Театр в городе / Братский драматический театр

Выпуск №9-149/2012, Портрет театра

Театр в городе / Братский драматический театр

Пролог: три спектакля из прошлого

Братскому драматическому театру исполнилось 25 лет. Теперь он в красивейшем здании города, где удобный зал, просторная сцена, влюбленный в своих артистов директор (Любовь Кудряшова), способный и задиристый режиссер (и неплохой актер) Олег Кравзе. Здесь небольшая труппа, поэтому все заняты, нет простоев и закулисных раздражений. За пять апрельских дней я увидел всех артистов не по разу; на фоне предъявленных разнообразных красок возможный отдельный промах - еще не конец света (к тому же известно и справедливо, что актер отвечает только за успех, а что не получилось - это к режиссеру).

Подробное знакомство с театром - удача: некуда спешить, как это бывало в последние годы, когда я видел братчан лишь при их кратких и редких появлениях в Иркутске.

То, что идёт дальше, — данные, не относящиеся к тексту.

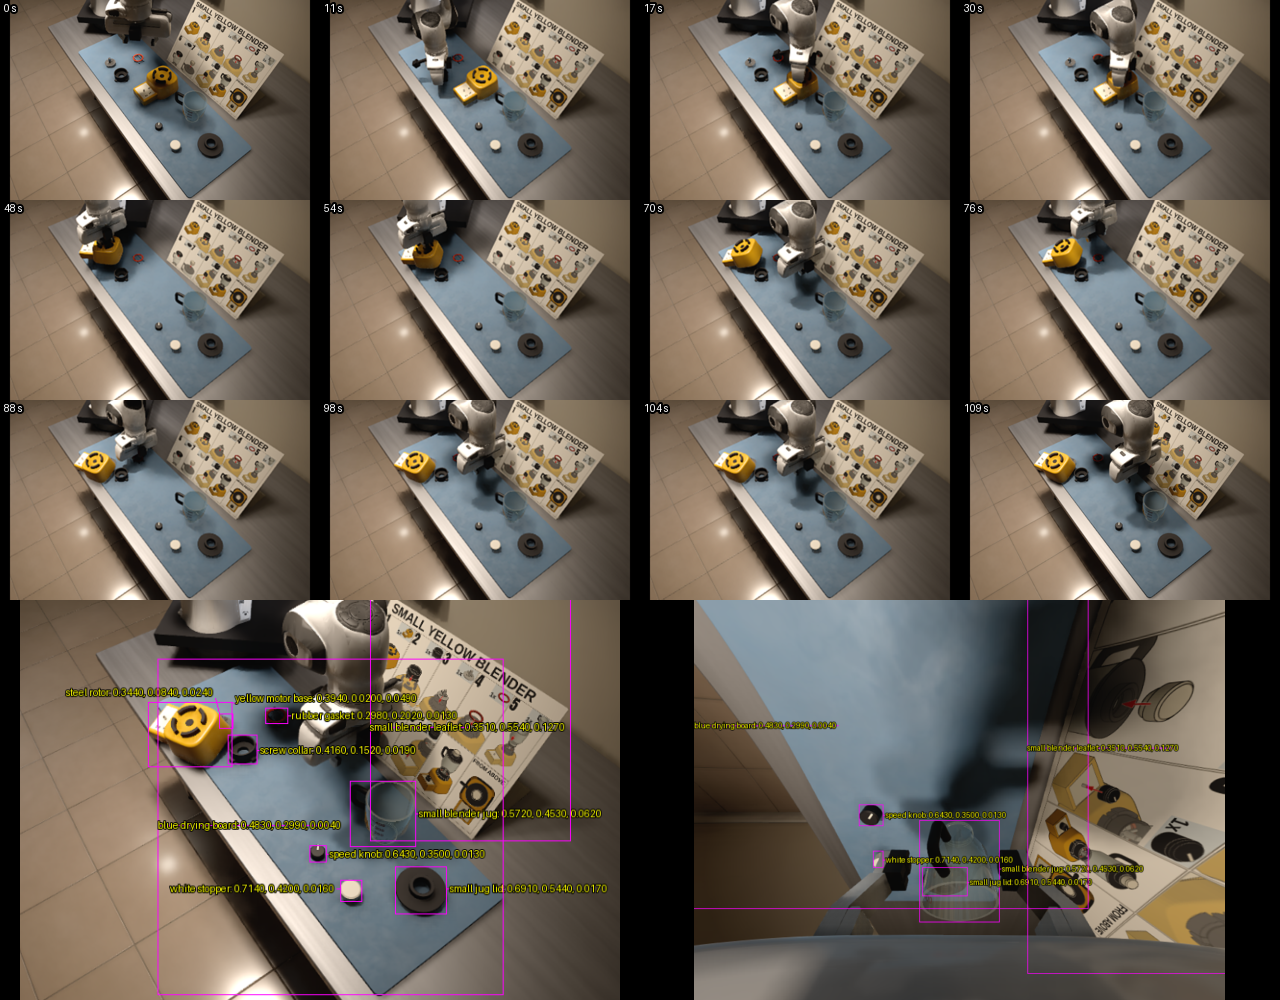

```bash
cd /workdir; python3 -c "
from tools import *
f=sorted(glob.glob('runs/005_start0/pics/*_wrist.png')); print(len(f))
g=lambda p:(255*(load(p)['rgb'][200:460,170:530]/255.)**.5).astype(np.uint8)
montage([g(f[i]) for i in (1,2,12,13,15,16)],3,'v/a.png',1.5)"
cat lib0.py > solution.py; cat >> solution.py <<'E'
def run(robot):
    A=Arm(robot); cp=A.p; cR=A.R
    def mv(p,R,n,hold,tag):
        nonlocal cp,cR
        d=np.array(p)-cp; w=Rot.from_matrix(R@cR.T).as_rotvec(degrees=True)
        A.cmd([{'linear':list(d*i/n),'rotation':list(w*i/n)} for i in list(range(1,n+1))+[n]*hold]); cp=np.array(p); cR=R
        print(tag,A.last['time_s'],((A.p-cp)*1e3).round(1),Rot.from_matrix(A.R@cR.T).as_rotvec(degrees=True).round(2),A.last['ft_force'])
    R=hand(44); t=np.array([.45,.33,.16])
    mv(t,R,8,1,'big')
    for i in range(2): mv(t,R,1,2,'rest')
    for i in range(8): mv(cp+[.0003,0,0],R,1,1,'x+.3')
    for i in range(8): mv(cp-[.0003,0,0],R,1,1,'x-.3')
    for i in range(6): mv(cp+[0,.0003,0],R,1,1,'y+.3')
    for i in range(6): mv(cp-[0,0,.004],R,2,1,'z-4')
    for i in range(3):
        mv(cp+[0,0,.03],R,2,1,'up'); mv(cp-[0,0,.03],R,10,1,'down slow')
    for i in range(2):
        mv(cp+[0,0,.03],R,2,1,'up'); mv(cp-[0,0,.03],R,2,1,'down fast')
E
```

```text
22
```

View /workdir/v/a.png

...Никаких, кроме театра, дел нет у меня в неуютном городе. Устроиться в удобном кресле в прелестном доме, закрыть глаза - и... зазвучал пронзительный с хрипотцой голос Антигоны. 25 лет назад театр устроился в первом, деревянном здании с клубной недо-сценой - но там зажглась настоящая жизнь. Помню талантливую чету - режиссера Валерия Йонаша и актрису Иру Джапакову с их «Антигоной» в металлическом лабиринте, созданном питерским художником Геной Лавренюком.

Потом Ирина Джапакова пришла на иркутскую сцену, с нею связано первое явление Женьки - героини выдающейся пьесы ангарчанина Юрия Князева «Наплыв».

Помню Кирилла Филинова в «Агонии» - великом фильме Элема Климова. Там наш режиссер сыграл в маленьком эпизоде то, что сыграть в принципе нельзя, что надо иметь от природы и не растерять: гордую стать человека чести, русского офицера. Помню умный и смешной спектакль «Гроб» (по пьесе И.Шприца), поставленный Филиновым.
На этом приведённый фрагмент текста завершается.